John Doe v. Wendall a Racette

CourtMichigan Court of Appeals
DecidedOctober 27, 2015
Docket322150
StatusPublished

This text of John Doe v. Wendall a Racette (John Doe v. Wendall a Racette) is published on Counsel Stack Legal Research, covering Michigan Court of Appeals primary law. Counsel Stack provides free access to over 12 million legal documents including statutes, case law, regulations, and constitutions.

Bluebook
John Doe v. Wendall a Racette, (Mich. Ct. App. 2015).

Opinion

STATE OF MICHIGAN

COURT OF APPEALS

JOHN DOE, FOR PUBLICATION October 27, 2015 Plaintiff-Appellant,

v No. 322150 Ingham Circuit Court WENDALL A. RACETTE, LC No. 12-001289-NI

Defendant-Appellee.

Before: M. J. KELLEY, P.J., and MURRAY and SHAPIRO, JJ.

MURRAY, J. (concurring).

I concur in the majority opinion’s conclusion to affirm the trial court’s order granting defendant’s motion for summary disposition on the basis of the statute of limitations.
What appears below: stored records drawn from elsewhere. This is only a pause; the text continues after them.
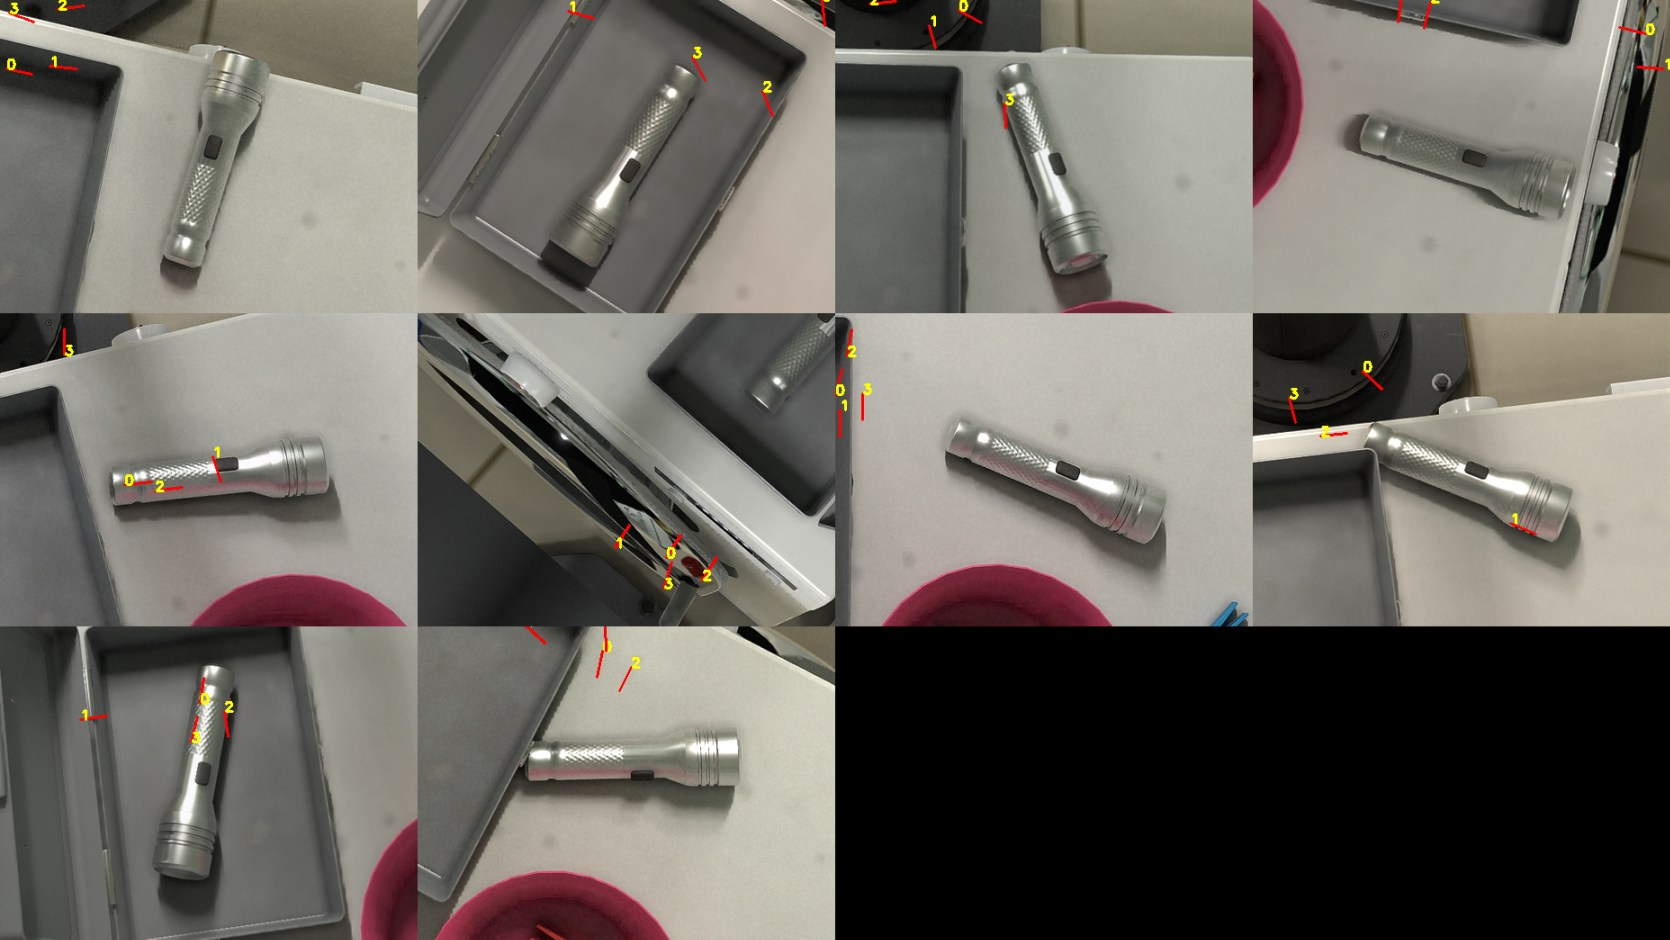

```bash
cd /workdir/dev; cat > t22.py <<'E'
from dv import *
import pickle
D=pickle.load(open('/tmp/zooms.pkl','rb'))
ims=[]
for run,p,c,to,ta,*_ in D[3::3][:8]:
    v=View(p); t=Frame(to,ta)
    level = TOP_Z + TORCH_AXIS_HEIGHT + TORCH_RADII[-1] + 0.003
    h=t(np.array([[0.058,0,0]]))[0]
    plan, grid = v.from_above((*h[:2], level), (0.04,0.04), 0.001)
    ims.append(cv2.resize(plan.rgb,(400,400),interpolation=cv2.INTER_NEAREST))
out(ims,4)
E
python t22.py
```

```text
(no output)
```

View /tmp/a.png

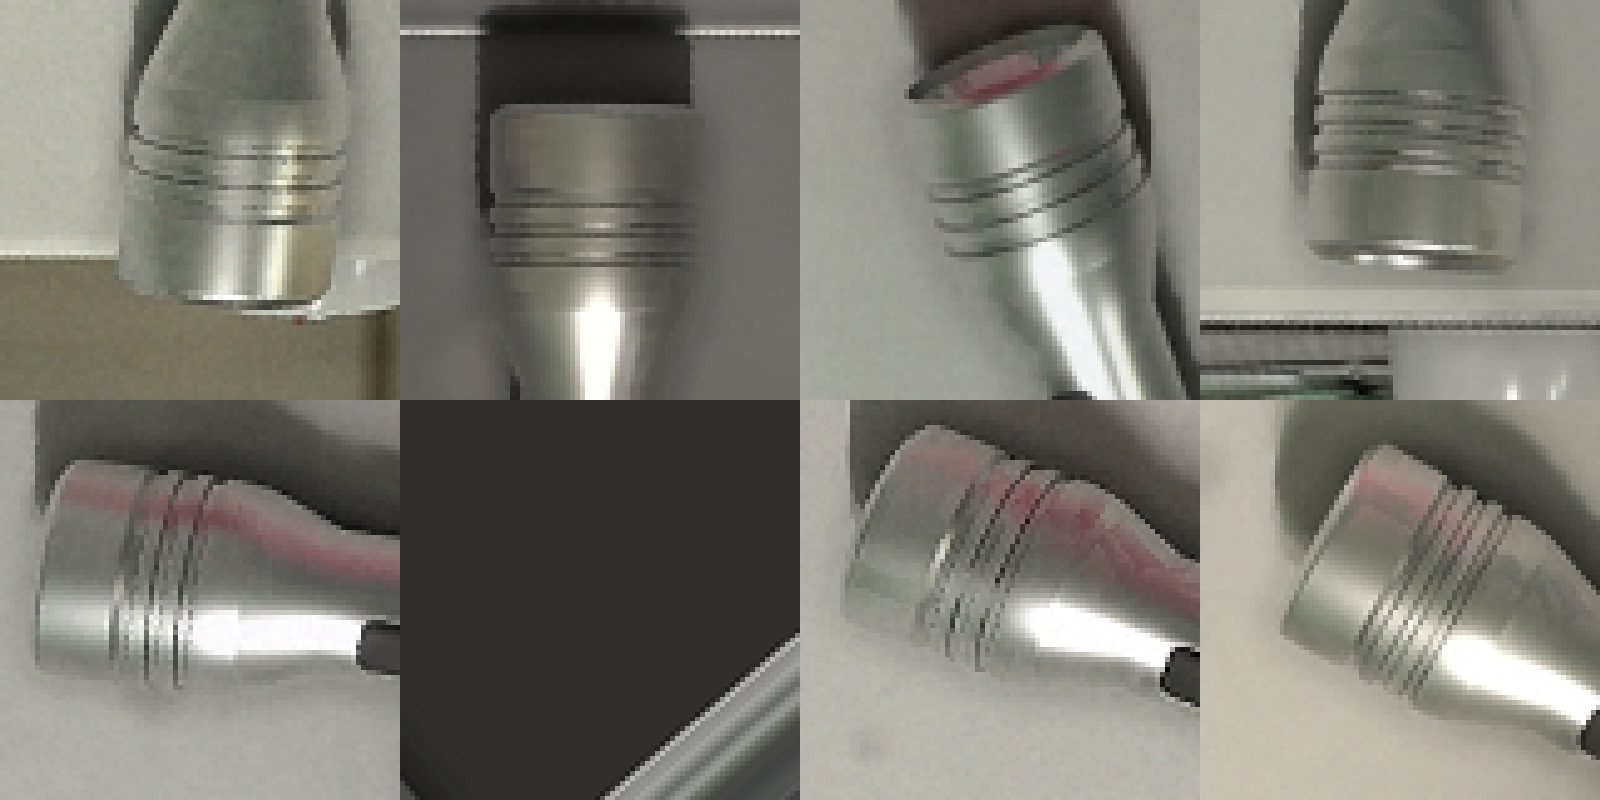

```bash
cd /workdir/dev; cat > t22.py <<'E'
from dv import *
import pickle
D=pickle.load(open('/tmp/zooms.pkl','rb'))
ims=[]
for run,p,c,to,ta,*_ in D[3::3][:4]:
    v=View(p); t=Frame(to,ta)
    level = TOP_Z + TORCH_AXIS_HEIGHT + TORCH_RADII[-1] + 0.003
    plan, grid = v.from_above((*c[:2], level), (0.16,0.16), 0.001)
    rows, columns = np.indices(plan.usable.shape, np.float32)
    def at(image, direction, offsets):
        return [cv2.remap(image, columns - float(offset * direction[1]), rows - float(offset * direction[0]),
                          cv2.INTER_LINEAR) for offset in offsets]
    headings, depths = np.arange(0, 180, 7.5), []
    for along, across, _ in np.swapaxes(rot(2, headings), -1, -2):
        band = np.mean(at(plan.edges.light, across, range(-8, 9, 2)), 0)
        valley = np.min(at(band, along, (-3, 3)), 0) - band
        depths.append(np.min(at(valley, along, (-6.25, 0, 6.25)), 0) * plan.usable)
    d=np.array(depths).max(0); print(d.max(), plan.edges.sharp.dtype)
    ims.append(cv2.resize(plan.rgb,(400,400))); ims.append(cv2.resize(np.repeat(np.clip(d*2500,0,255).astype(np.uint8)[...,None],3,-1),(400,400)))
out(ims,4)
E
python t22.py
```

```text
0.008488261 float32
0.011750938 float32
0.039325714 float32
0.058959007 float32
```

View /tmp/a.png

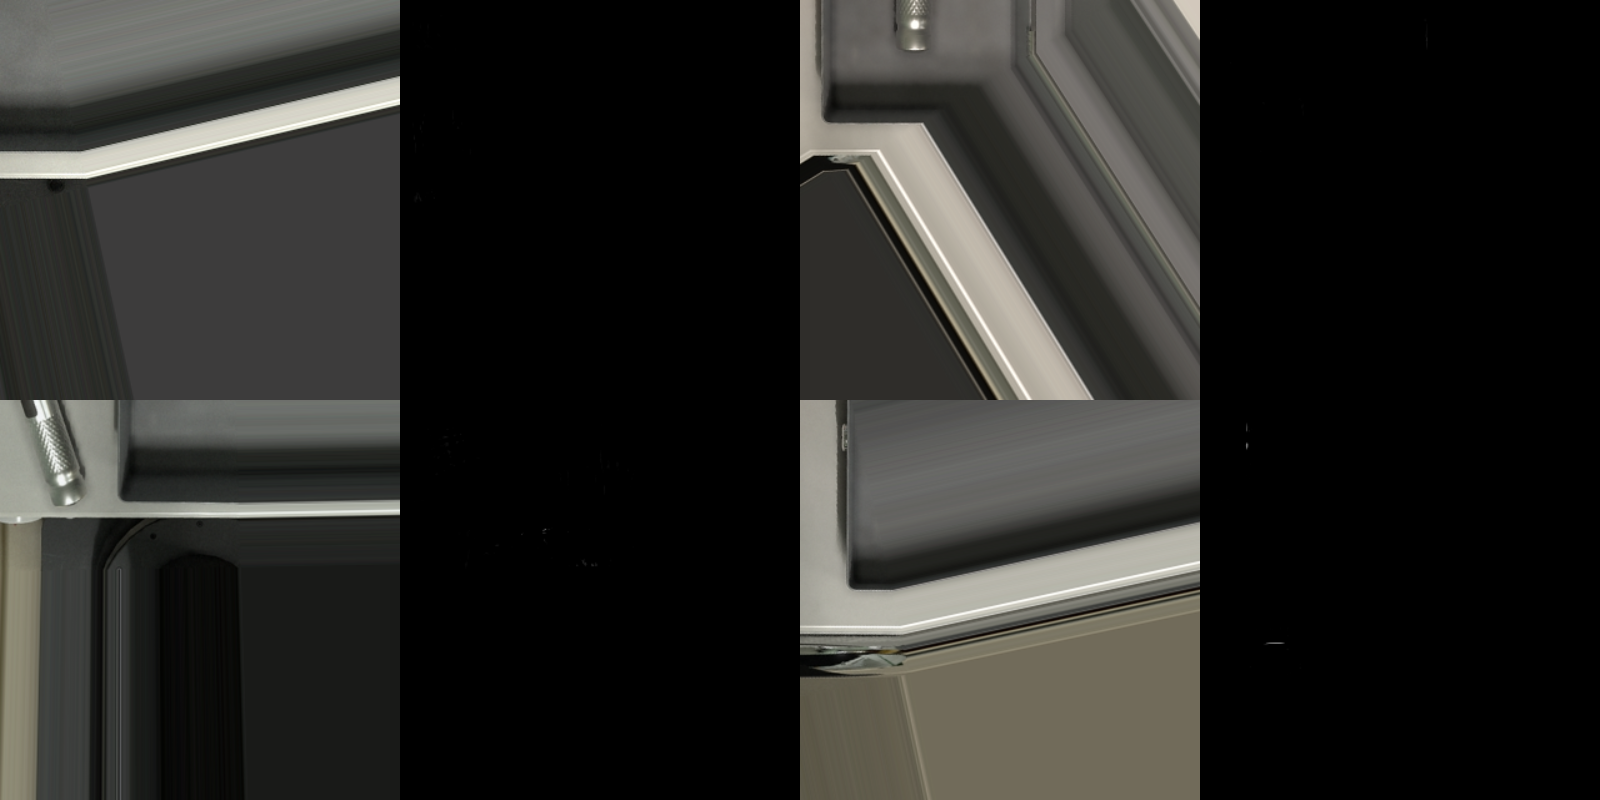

MCR 2.116(C)(7). More specifically, I concur in the majority opinion’s holding that defendant cannot be equitably estopped from asserting the statute of limitations because under the undisputed facts, plaintiff did not bring suit within a reasonable amount of time after the coercive effect of defendant’s alleged threat ended. Because that conclusion is alone sufficient to reject plaintiff’s attempt to invoke equitable estoppel, it is unnecessary to engage in any discussion as to whether a threat of murder can alone be sufficient to meet the first prong of the test for equitable estoppel as articulated in McDonald v Farm Bureau Ins Co, 480 Mich 191, 204-205; 747 NW2d 811 (2008).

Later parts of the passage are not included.